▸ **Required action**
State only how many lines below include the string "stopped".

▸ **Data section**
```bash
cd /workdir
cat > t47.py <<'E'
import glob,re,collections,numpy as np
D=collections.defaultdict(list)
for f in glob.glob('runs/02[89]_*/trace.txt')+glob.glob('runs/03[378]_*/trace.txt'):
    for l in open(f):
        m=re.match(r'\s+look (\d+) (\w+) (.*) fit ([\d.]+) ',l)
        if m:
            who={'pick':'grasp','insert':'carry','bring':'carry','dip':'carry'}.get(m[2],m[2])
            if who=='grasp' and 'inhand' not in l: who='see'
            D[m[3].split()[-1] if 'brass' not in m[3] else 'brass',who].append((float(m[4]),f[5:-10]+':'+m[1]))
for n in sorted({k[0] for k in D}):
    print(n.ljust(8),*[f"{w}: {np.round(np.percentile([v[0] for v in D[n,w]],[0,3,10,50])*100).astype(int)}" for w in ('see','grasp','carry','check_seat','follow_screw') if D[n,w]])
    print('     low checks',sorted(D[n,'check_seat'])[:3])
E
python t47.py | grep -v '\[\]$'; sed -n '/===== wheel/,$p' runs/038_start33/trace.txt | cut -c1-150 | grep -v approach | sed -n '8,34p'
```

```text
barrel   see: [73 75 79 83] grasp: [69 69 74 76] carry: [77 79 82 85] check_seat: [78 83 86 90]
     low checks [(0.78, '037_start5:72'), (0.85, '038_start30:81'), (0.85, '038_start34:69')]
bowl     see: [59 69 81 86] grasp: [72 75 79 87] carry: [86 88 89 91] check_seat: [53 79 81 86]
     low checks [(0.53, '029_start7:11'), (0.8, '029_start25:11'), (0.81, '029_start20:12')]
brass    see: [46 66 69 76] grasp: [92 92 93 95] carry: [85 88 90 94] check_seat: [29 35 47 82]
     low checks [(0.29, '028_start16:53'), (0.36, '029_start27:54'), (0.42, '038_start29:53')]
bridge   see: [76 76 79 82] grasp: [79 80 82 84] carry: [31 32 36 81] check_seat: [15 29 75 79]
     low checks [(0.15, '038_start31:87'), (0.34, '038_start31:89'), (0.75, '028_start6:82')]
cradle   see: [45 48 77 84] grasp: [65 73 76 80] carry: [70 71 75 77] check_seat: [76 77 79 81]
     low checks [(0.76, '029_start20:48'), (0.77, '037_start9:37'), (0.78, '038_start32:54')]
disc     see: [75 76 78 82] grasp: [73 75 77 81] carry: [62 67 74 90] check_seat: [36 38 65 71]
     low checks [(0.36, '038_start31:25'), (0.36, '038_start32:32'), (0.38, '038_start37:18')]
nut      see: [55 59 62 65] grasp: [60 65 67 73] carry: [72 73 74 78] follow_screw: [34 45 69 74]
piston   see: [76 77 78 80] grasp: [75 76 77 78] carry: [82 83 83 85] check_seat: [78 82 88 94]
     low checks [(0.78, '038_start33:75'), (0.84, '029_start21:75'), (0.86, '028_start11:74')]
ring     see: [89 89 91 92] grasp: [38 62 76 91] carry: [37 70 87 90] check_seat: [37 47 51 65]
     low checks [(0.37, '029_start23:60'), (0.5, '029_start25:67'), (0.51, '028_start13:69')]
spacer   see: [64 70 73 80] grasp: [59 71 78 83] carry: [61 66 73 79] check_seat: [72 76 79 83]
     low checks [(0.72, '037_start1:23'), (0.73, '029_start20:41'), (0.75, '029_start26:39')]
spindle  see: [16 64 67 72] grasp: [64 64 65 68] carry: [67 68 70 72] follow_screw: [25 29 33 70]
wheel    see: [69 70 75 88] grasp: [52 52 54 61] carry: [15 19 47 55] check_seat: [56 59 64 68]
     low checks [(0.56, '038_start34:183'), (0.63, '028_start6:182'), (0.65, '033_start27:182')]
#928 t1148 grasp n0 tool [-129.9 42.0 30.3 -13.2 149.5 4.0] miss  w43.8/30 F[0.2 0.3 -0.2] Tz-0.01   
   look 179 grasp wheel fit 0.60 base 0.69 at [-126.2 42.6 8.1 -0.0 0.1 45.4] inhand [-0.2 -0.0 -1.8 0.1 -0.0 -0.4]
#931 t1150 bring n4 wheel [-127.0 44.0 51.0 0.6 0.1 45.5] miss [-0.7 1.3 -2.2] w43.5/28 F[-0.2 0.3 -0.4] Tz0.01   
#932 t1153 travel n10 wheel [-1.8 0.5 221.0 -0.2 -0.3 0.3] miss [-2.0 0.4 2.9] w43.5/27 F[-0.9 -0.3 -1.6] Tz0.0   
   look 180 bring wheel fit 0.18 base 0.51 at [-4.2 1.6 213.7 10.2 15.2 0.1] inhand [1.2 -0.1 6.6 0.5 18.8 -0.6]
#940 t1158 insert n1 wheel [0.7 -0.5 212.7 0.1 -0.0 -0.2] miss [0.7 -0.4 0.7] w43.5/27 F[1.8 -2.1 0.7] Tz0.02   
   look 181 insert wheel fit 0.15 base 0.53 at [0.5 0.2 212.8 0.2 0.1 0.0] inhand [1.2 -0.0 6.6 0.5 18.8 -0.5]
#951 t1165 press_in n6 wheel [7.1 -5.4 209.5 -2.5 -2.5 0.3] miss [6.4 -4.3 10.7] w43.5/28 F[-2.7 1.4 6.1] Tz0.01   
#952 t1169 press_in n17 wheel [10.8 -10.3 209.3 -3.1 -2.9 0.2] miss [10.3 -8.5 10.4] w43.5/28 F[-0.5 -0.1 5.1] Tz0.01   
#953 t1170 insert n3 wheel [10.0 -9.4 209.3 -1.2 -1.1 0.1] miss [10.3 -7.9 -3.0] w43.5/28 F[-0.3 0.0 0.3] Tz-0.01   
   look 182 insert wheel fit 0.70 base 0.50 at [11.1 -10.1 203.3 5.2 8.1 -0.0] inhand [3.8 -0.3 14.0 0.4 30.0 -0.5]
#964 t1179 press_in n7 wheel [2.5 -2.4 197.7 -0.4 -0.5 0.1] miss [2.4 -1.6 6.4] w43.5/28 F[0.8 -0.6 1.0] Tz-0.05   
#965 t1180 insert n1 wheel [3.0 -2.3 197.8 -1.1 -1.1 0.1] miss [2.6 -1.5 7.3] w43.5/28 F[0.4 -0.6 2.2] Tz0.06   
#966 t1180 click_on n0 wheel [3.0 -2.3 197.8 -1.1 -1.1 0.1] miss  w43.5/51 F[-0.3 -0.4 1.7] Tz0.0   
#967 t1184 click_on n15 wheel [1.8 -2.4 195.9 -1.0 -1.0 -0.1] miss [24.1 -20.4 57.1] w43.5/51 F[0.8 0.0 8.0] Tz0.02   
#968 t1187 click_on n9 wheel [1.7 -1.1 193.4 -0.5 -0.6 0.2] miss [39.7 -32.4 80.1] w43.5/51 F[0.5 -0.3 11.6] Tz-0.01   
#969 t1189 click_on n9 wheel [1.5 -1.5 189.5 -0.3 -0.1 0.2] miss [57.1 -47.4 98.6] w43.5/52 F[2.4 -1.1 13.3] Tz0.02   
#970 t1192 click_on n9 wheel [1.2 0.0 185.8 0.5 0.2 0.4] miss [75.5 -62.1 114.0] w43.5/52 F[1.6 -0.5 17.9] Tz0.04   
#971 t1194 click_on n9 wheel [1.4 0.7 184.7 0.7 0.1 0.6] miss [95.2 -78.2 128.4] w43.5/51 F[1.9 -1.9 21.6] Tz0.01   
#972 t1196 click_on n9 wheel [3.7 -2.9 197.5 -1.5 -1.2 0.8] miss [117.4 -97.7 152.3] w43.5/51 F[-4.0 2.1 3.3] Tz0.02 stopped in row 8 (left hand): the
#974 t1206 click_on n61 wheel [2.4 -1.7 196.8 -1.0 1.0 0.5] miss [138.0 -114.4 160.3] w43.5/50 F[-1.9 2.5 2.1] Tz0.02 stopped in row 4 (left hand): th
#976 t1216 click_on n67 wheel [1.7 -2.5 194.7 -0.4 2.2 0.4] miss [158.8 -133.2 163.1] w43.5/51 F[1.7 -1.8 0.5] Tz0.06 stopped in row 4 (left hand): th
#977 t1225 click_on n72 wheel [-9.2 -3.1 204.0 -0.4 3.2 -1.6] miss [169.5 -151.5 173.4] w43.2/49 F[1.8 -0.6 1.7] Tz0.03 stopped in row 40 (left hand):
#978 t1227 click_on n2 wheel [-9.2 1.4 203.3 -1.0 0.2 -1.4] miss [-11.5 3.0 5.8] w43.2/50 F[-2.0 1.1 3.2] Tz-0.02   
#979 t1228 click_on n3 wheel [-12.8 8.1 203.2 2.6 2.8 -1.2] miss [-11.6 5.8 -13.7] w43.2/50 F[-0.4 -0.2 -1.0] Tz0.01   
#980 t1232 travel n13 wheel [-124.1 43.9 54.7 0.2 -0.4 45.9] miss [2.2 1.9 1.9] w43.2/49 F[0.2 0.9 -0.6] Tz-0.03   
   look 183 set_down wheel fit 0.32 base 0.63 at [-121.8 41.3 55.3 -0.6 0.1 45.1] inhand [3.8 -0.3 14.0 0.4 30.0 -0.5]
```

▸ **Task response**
4